When viewed from the side, the spine has several normal curves. Kyphosis is the term used to describe the natural curve of the thoracic spine, as well as to describe an abnormal curvature or rounding of the upper back. It can also describe a flattening of the normal curve or lordosis of the lumbar spine. Scoliosis, degenerative disease, vertebral compression fractures, prior surgery, or trauma can result in abnormal kyphosis. Mild kyphosis typically causes few problems. Severe kyphosis can result in a ‘hump back’ type deformity or may pitch the patient forward into a painful posture. This can lead to problems and discomfort when standing or walking.
Scheuermann’s disease is a relatively rare condition that starts in childhood. Although the exact cause is unknown, the front of the vertebral body becomes wedge-shaped. The wedge deformity causes the vertebrae to angulate forward, resulting in an exaggerated curve of the thoracic spine. Often, the disease is not discovered until adolescence, when many patients, especially boys, begin to complain of back pain and difficulty maintaining a normal posture.
Scheuermann’s disease may go unnoticed until adulthood, as there can be a tendency to mistakenly attribute mild kyphosis to poor posture. Atypical or increasing back pain usually drives patients to seek diagnosis. The pain of Scheuermann’s disease is felt along the side of the spine, below the deformity. Older patients with Scheuermann’s disease are at risk for herniated disc, due to wear and tear placed on the spine by the deformity. Sometimes the spinal cord can be compressed by the deformity, but this is rare.
Young patients with mild kyphosis may benefit from bracing or physical therapy. Sometimes, no treatment is required and the condition improves on its own. If the kyphosis worsens and/or pain increases, surgery may be recommended. Posterior or combined spinal fusion is generally reserved for the patient whose spine has not yet matured or for whom kyphosis is greater than 75º.

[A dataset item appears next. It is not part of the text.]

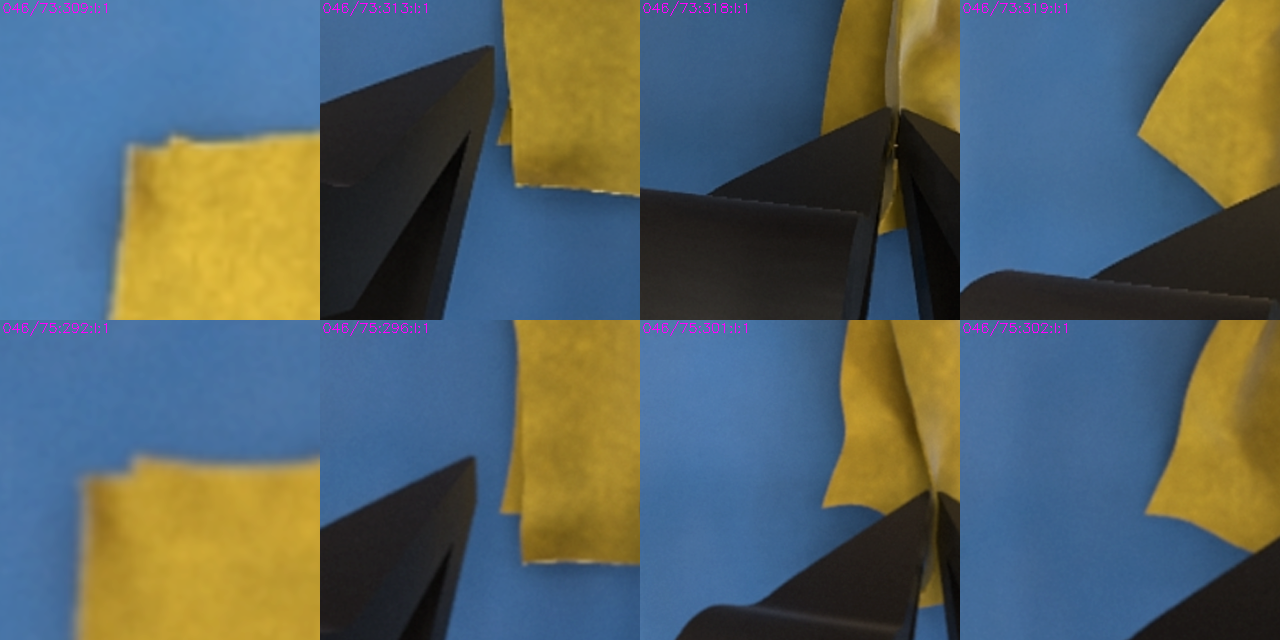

Post-traumatic kyphosis occurs in the lower middle-back and lumbar regions and often occurs in patients with paraplegia or quadriplegia. Unrecognized (or untreated) injury to the spine and surgical treatment failure are common causes of this disorder.
Post-traumatic kyphosis can occur after a fall or accident. A fractured spine can lead to spinal deformity i.e., injury-induced kyphosis, scoliosis, and instability.
This type of kyphosis typically causes significant pain and disability. Spinal ligaments and muscles become easily fatigued, and nerve compression is common. Surgical treatment i.e., spinal fusion, is directed toward correcting the deformity, stabilizing the spine, and alleviating pain.
Senile kyphosis occurs with advancing age. Development of this condition can be postural, often corrected with adherence to an exercise and strengthening program. Usually, an underlying condition is the root cause of the deformity.
Osteoporosis, cancer, and long-term use of steroids or other drugs can decrease bone mass, increasing the risk for vertebral compression fractures. Multiple fractures may cause the development of a dowager’s hump. Everyday activities like gardening or carrying groceries bending can cause the vertebra to collapse, setting the stage for yet another fracture. Back pain may or may not accompany the fracture.
Patients may not “feel” kyphosis happening to them, but over time, spinal misalignment and a tendency to lean forward affects other body systems. Breathing becomes difficult and sleep is often interrupted as a result of back pain. Early satiety (feeling full after little nourishment) is common with severe kyphosis because postural changes reduce the space in the chest cavity.
Treatment of senile kyphosis involves medical management of the underlying disorder e.g., medicine to combat osteoporosis. In addition, minimally invasive procedures such as kyphoplasty and vertebroplasty can help correct deformity and relieve pain. Rarely is open surgery indicated for senile kyphosis.